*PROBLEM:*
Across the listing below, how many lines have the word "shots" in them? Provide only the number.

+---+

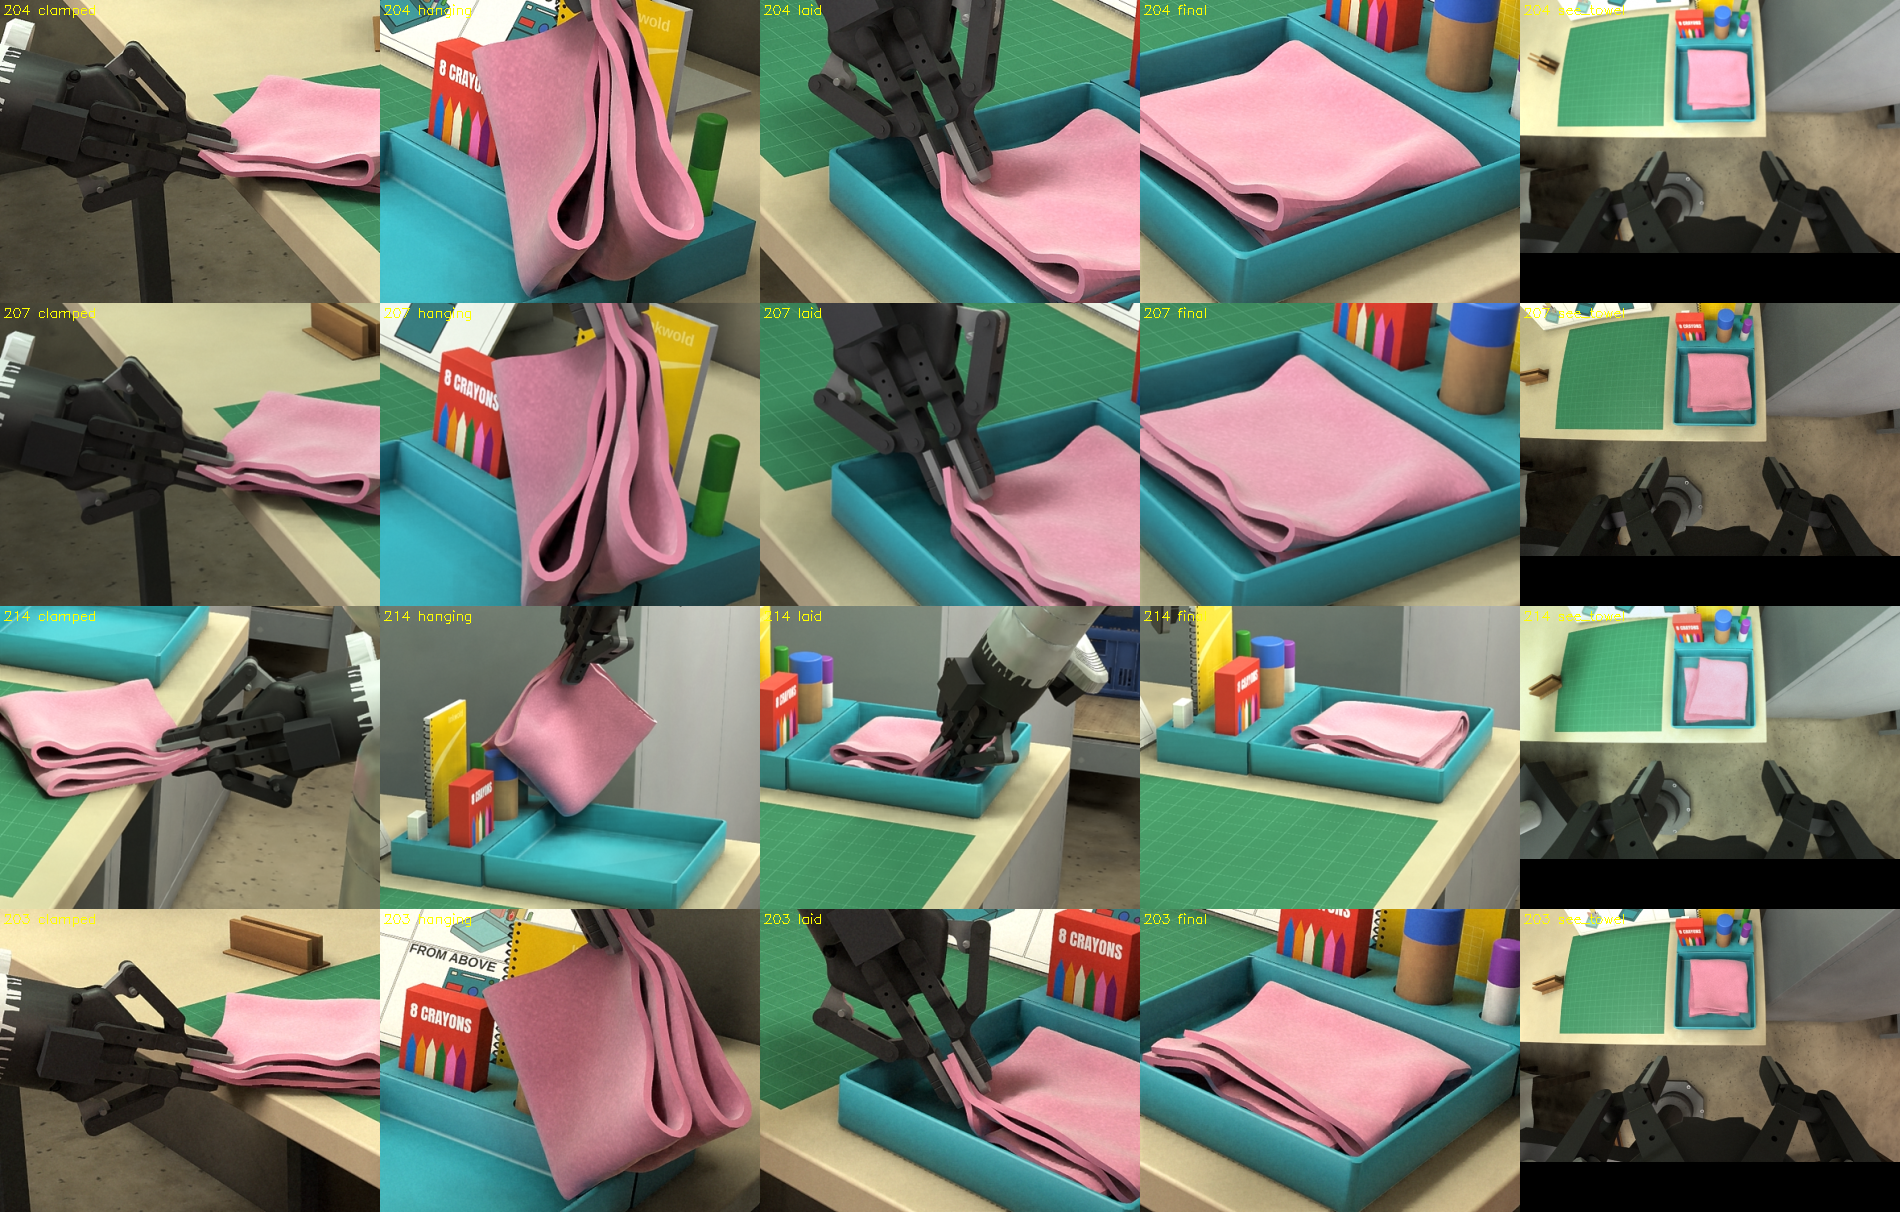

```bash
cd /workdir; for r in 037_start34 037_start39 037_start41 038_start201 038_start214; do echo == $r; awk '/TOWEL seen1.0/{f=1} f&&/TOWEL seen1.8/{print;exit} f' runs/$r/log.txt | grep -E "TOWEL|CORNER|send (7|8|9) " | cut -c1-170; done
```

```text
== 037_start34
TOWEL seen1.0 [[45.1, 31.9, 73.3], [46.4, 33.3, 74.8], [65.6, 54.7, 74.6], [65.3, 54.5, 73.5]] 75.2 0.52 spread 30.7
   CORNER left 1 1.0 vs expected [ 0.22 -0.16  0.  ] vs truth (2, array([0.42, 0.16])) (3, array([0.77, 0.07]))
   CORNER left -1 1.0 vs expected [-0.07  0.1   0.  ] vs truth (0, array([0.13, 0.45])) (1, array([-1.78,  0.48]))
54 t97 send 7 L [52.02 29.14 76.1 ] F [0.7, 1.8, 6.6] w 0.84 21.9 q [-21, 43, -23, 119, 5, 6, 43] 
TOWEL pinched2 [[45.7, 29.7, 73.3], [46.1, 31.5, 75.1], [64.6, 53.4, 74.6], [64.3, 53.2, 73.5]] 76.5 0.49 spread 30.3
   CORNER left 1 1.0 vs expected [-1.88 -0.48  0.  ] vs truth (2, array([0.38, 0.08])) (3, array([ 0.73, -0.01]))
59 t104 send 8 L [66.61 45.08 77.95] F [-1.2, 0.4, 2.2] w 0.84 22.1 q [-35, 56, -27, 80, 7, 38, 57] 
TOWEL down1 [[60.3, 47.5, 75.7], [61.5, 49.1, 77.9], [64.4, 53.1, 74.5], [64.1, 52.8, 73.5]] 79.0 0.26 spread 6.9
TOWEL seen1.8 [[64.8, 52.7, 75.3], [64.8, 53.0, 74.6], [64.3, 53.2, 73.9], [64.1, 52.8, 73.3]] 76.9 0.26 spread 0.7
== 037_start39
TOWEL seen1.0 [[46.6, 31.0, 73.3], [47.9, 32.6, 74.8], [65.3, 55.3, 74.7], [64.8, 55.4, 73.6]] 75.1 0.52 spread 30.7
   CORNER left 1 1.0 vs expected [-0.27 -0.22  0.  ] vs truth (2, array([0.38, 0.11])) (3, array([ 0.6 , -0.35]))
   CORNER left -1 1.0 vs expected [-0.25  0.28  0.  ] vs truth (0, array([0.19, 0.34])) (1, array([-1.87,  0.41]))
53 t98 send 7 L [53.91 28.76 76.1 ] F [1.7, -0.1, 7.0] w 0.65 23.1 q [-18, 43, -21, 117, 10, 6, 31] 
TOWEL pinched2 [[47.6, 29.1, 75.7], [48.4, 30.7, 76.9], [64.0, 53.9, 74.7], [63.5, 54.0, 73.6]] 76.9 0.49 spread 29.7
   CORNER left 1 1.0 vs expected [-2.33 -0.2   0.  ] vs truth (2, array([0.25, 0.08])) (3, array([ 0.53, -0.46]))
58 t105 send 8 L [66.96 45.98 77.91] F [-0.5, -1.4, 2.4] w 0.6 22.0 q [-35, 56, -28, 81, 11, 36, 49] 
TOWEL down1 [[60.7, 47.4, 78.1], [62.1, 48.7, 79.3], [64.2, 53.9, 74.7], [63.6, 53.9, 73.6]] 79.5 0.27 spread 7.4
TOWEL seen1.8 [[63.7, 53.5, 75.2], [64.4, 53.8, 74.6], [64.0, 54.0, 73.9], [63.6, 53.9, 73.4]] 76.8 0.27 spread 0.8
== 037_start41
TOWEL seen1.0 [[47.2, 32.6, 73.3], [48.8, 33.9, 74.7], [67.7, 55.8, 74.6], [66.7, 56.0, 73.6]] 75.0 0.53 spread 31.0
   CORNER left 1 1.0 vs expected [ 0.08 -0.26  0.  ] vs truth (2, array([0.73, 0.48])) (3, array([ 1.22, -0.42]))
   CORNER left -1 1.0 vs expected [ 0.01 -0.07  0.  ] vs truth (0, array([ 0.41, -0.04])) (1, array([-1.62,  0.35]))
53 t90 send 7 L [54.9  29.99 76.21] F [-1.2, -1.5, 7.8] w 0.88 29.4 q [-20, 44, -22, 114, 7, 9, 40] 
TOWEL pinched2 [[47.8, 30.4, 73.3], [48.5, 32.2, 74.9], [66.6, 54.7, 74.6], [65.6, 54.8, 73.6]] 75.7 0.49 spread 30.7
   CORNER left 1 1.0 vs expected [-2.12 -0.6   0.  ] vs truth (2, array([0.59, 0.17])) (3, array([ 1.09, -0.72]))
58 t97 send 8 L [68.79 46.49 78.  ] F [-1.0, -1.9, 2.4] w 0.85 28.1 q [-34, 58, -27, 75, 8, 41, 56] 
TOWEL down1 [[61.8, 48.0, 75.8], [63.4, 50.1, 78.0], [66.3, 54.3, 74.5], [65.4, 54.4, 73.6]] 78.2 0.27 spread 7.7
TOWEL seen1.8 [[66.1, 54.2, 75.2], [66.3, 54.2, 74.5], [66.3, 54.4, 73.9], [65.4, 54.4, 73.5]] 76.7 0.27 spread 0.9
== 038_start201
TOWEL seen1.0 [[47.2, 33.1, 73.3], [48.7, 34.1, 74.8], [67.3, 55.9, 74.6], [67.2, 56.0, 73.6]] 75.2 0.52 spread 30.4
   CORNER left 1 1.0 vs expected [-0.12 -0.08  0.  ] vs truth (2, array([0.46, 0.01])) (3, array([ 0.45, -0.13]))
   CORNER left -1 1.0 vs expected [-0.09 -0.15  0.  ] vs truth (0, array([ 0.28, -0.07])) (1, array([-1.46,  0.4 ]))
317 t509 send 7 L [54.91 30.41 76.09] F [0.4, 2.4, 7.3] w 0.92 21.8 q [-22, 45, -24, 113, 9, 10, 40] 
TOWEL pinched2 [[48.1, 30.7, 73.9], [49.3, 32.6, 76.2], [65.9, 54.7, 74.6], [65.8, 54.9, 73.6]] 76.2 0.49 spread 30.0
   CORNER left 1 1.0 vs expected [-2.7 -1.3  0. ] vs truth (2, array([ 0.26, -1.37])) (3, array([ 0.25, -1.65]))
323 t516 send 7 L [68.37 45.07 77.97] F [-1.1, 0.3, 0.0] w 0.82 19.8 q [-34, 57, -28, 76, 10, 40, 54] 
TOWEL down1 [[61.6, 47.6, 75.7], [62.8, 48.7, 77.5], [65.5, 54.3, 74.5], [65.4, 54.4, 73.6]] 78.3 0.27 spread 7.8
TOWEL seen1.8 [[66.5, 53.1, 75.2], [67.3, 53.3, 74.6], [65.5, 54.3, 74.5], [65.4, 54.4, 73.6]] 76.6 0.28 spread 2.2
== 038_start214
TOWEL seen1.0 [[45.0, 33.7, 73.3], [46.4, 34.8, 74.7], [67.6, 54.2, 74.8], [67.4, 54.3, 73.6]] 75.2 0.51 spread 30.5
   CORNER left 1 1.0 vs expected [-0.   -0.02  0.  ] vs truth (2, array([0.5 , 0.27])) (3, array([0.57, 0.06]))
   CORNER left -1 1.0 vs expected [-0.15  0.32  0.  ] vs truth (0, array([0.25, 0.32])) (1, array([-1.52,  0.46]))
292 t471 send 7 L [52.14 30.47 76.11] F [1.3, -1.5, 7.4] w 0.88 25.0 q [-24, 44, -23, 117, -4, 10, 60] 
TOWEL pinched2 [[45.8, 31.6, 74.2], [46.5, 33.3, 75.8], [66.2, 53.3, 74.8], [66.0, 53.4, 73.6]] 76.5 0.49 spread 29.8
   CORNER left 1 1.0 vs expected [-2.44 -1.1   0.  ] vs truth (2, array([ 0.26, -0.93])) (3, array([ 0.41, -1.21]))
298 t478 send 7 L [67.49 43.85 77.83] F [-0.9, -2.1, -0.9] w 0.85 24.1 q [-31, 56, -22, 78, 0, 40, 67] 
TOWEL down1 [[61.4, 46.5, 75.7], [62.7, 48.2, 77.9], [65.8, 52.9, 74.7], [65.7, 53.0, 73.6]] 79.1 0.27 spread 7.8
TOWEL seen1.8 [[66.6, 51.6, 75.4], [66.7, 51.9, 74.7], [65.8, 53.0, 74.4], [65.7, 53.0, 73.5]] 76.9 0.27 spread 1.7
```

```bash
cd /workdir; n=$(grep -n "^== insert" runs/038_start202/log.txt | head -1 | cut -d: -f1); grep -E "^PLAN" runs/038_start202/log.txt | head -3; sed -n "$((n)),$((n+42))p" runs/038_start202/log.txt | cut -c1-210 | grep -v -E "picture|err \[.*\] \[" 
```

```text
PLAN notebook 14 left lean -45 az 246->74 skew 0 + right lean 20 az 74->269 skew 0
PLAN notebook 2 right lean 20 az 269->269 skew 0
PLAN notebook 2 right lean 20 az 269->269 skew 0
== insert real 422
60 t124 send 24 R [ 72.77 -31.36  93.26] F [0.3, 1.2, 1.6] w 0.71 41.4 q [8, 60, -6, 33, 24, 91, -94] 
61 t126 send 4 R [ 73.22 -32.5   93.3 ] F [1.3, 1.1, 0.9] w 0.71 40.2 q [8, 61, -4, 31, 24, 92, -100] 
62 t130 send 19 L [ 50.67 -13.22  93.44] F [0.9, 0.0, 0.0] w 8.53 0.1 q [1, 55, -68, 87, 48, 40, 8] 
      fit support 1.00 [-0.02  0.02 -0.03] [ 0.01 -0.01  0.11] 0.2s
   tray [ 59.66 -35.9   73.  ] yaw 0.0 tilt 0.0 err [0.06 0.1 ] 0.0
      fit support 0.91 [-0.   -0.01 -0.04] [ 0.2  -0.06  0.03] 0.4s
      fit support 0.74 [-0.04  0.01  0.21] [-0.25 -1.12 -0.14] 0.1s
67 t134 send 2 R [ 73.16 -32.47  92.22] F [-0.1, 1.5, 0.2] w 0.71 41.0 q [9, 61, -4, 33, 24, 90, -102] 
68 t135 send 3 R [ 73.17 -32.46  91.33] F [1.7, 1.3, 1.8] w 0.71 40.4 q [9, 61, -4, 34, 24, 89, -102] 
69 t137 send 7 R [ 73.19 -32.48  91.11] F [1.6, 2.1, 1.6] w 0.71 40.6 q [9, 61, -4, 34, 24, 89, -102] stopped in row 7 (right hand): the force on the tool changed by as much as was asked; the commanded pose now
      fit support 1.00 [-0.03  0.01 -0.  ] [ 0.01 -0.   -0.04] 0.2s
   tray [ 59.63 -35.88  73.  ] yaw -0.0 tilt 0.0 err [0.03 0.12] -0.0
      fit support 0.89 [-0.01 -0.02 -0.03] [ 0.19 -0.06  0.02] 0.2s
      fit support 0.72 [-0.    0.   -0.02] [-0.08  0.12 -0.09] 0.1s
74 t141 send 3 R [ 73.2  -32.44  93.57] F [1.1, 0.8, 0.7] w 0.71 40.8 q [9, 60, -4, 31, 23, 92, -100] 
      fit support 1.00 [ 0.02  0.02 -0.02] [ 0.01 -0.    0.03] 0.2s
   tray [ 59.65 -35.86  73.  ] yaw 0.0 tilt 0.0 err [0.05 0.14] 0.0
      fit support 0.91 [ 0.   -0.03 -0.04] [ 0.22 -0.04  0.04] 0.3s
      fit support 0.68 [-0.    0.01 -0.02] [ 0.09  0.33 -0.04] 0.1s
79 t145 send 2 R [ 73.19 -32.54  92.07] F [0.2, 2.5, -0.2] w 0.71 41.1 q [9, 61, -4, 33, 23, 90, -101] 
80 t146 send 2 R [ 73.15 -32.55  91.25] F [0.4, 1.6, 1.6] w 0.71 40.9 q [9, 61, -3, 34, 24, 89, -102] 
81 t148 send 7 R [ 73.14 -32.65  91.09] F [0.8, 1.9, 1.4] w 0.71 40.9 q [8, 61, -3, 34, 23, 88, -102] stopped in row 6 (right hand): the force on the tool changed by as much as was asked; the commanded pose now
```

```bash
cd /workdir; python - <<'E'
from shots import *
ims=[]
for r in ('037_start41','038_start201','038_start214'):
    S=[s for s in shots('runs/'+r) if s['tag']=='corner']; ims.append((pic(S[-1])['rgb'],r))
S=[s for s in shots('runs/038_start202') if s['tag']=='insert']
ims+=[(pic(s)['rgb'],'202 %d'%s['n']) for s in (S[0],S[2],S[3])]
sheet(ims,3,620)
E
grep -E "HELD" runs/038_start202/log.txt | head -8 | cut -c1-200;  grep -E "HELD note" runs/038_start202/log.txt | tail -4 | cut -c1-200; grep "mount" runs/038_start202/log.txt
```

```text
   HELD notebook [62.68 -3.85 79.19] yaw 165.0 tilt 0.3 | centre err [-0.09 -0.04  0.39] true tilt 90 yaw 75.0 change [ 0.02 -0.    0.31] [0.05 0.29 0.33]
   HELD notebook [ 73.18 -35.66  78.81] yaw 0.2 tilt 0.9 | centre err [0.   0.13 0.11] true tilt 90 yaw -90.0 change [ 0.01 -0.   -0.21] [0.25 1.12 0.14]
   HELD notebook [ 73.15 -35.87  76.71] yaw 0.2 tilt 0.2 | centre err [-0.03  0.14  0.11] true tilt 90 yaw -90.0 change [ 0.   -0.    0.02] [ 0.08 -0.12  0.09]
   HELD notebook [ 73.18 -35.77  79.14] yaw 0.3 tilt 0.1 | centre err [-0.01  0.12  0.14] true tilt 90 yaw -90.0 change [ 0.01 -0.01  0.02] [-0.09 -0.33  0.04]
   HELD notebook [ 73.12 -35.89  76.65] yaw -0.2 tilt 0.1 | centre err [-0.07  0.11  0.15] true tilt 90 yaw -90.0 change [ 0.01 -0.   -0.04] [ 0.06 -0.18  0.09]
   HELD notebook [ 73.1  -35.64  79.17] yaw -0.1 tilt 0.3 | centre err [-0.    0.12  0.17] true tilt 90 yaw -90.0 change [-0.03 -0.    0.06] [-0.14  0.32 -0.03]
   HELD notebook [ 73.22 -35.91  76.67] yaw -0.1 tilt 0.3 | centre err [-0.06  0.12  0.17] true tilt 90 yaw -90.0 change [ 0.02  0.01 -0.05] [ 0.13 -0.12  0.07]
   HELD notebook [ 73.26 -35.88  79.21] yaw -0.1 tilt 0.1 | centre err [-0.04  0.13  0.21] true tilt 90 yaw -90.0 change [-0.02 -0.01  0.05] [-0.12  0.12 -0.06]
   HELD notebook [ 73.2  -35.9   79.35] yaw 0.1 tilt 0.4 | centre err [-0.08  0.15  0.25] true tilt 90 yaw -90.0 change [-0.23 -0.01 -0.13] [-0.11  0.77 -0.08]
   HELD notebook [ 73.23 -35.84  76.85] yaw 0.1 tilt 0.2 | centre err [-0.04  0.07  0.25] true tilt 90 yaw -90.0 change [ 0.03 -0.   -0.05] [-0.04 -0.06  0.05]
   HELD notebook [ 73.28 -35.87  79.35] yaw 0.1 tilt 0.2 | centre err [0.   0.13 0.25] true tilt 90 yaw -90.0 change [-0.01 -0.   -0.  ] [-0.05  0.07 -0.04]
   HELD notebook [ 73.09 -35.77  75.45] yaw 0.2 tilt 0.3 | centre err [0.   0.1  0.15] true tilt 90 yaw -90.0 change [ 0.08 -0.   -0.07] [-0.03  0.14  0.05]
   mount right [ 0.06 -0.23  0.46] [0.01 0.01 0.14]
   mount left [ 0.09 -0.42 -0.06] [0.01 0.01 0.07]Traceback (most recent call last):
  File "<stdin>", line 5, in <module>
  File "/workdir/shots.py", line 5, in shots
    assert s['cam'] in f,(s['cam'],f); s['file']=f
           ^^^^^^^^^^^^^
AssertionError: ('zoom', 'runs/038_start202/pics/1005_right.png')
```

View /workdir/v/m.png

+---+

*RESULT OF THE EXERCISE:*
4